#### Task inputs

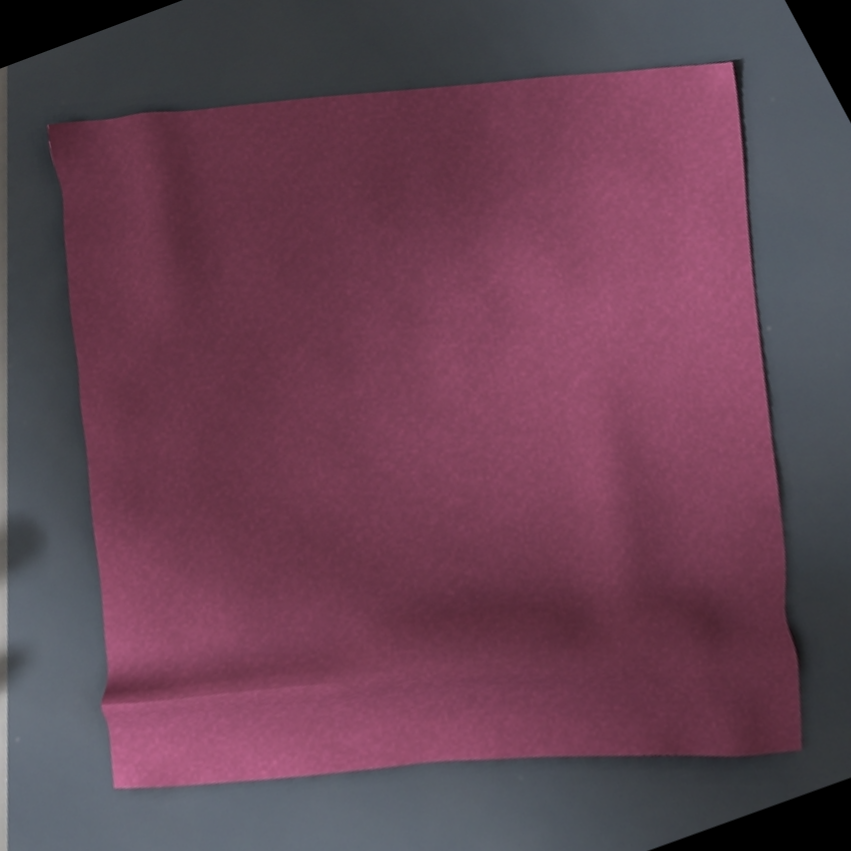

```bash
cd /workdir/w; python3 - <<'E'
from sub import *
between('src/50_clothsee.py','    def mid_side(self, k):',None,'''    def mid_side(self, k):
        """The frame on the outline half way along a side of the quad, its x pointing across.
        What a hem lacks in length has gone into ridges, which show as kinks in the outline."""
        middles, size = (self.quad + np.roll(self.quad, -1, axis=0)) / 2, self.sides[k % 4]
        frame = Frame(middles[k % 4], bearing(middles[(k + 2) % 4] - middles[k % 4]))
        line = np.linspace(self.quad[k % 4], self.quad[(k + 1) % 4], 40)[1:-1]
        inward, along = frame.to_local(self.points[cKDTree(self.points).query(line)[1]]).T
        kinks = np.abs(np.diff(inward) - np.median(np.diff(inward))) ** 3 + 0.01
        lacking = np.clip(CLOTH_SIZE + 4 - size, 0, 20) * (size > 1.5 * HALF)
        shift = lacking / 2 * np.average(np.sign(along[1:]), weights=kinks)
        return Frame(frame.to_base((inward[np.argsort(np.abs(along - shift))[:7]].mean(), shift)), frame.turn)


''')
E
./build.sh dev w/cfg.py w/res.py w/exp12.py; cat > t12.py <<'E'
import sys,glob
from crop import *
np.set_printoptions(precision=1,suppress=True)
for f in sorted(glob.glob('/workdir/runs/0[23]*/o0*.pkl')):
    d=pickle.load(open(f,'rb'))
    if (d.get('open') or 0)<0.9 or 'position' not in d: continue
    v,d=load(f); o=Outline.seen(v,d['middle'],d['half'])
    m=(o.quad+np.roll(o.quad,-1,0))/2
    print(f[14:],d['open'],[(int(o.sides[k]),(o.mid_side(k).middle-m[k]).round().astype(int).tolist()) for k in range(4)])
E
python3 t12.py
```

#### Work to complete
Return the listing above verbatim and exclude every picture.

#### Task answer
```bash
cd /workdir/w; python3 - <<'E'
from sub import *
between('src/50_clothsee.py','    def mid_side(self, k):',None,'''    def mid_side(self, k):
        """The frame on the outline half way along a side of the quad, its x pointing across.
        What a hem lacks in length has gone into ridges, which show as kinks in the outline."""
        middles, size = (self.quad + np.roll(self.quad, -1, axis=0)) / 2, self.sides[k % 4]
        frame = Frame(middles[k % 4], bearing(middles[(k + 2) % 4] - middles[k % 4]))
        line = np.linspace(self.quad[k % 4], self.quad[(k + 1) % 4], 40)[1:-1]
        inward, along = frame.to_local(self.points[cKDTree(self.points).query(line)[1]]).T
        kinks = np.abs(np.diff(inward) - np.median(np.diff(inward))) ** 3 + 0.01
        lacking = np.clip(CLOTH_SIZE + 4 - size, 0, 20) * (size > 1.5 * HALF)
        shift = lacking / 2 * np.average(np.sign(along[1:]), weights=kinks)
        return Frame(frame.to_base((inward[np.argsort(np.abs(along - shift))[:7]].mean(), shift)), frame.turn)


''')
E
./build.sh dev w/cfg.py w/res.py w/exp12.py; cat > t12.py <<'E'
import sys,glob
from crop import *
np.set_printoptions(precision=1,suppress=True)
for f in sorted(glob.glob('/workdir/runs/0[23]*/o0*.pkl')):
    d=pickle.load(open(f,'rb'))
    if (d.get('open') or 0)<0.9 or 'position' not in d: continue
    v,d=load(f); o=Outline.seen(v,d['middle'],d['half'])
    m=(o.quad+np.roll(o.quad,-1,0))/2
    print(f[14:],d['open'],[(int(o.sides[k]),(o.mid_side(k).middle-m[k]).round().astype(int).tolist()) for k in range(4)])
E
python3 t12.py
```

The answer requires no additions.